Poll: 25 Percent Believe Time Travel Will Happen Before Female Parity in Fortune 500

By:
Chris Gaetano
Published Date:
Aug 4, 2017
Pay Gap

A recent survey done by the Rockefeller Foundation has discovered that 25 percent of people believe we'll have time travel before female parity in Fortune 500 leadership. The poll surveyed 1,010 adults aged 18 and up between May 19 and 26 this year. It found that there is wide agreement that women are just as qualified as men to lead a business (91 percent of men and 97 percent of women), but that men are strongly advantaged in terms of advancement (83 percent agree, 44 percent strongly agree). In general more than half of those polled say that perceptions play a big part, with 65 percent saying that the attitude of men in top leadership positions play a major role in the lack of advancement for women. Other possible culprits include the attitudes of men across a company (61 percent) and company culture (63 percent). 

Culture may be what enables numerous experiences that women feel have impeded their progress to leadership roles. The survey found that 39 percent of women feel they have been judged more harshly because of their gender, 39 percent said they felt out and out discriminated against, and 40 percent said they're interrupted more often. Further, 33 percent of women said they have felt verbally or physically harassed based on gender in a professional setting. Even when women do make it to the top, 56 percent believe that female CEOs are judged more harshly, whereas only 18 percent believe that they are given more leeway than men. 

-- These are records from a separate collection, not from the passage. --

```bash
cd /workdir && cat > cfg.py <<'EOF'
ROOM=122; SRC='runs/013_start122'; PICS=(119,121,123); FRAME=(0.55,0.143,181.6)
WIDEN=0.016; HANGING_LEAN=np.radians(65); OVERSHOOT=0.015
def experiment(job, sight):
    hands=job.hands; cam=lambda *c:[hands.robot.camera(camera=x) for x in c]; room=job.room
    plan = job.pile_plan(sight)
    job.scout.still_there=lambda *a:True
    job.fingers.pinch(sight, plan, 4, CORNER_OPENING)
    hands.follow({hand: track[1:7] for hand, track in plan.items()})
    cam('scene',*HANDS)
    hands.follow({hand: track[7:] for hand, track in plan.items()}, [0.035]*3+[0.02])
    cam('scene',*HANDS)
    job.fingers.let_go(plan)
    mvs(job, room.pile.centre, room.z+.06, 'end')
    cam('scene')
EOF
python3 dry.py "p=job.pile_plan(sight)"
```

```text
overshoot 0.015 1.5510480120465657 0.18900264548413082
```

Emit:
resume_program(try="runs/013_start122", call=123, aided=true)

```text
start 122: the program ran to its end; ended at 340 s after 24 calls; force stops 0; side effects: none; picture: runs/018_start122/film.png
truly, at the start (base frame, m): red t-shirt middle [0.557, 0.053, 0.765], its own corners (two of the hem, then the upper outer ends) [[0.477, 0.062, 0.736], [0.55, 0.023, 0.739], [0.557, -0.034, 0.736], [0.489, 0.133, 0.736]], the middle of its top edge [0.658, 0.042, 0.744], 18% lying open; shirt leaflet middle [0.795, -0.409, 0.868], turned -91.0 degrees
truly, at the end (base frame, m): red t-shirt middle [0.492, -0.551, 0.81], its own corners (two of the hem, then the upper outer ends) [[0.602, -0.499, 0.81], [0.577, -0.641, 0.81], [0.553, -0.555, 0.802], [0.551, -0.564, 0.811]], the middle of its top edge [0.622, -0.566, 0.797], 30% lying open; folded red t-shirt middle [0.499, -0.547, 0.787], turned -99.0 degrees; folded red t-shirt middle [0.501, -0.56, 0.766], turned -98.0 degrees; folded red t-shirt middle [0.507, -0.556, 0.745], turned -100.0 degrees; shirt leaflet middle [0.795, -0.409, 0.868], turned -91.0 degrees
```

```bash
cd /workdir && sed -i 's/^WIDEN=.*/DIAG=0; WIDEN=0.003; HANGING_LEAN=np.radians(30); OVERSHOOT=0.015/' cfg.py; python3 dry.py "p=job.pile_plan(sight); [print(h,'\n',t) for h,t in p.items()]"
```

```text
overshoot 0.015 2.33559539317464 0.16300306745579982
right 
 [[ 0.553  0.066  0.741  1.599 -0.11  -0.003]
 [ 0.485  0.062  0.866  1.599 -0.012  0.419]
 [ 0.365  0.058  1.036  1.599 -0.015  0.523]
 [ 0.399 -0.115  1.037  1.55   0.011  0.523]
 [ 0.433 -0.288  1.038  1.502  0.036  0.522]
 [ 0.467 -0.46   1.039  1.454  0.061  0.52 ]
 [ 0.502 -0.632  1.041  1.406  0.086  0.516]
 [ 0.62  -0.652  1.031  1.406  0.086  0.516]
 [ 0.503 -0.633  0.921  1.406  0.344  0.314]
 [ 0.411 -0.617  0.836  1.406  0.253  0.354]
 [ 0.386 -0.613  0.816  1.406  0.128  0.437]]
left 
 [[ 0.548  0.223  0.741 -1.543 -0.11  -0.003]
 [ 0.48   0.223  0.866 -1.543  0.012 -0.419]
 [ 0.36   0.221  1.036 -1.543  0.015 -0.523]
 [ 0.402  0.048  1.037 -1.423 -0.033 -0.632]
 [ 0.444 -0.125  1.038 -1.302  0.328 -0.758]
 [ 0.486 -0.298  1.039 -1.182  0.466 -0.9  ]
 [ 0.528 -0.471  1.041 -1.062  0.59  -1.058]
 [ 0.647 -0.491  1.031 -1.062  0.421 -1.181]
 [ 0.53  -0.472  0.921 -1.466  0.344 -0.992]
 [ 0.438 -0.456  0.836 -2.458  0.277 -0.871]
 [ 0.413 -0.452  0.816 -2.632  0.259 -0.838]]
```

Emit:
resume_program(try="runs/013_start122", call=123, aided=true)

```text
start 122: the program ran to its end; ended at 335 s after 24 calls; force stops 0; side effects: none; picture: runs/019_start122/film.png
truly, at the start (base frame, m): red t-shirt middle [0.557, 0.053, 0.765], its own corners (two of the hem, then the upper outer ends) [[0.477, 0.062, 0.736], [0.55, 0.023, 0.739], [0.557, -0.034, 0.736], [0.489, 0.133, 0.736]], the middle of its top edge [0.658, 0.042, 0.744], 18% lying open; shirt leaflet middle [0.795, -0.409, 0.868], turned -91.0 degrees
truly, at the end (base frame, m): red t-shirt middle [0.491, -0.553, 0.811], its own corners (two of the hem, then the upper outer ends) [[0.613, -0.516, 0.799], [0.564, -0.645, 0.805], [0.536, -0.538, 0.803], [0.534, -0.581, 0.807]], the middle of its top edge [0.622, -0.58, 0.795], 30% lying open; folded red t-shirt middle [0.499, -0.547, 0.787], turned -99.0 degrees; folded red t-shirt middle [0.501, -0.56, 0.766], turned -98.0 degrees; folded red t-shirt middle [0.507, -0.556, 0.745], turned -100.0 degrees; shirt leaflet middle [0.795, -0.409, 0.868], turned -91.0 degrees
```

The survey results call to mind the experiences outlined in a recent New York Times article of women who came close but ultimately failed to achieve the coveted CEO position. The main inhibiting factor described in their stories is not so much an explicit rule or policy but, rather, culture. The decision of who gets to be CEO, the Times noted, often comes down more to personal networks that, at the high levels being discussed, tend to be male-dominated. Because few women are part of those networks, few women become CEOs. Breaking into these networks can be difficult, said the Times, because some men don't want to be seen going out for drinks or otherwise socializing with them, as it might be seen as flirtatious. Less benignly, the article also noted that, because women are seen as easier targets, they become more frequent targets for the office politicking that often entails competing for choice positions. The importance of office politicking is something else that blindsided some of the women quoted in the article, as some carried the assumption that merit would be the overwhelming factor.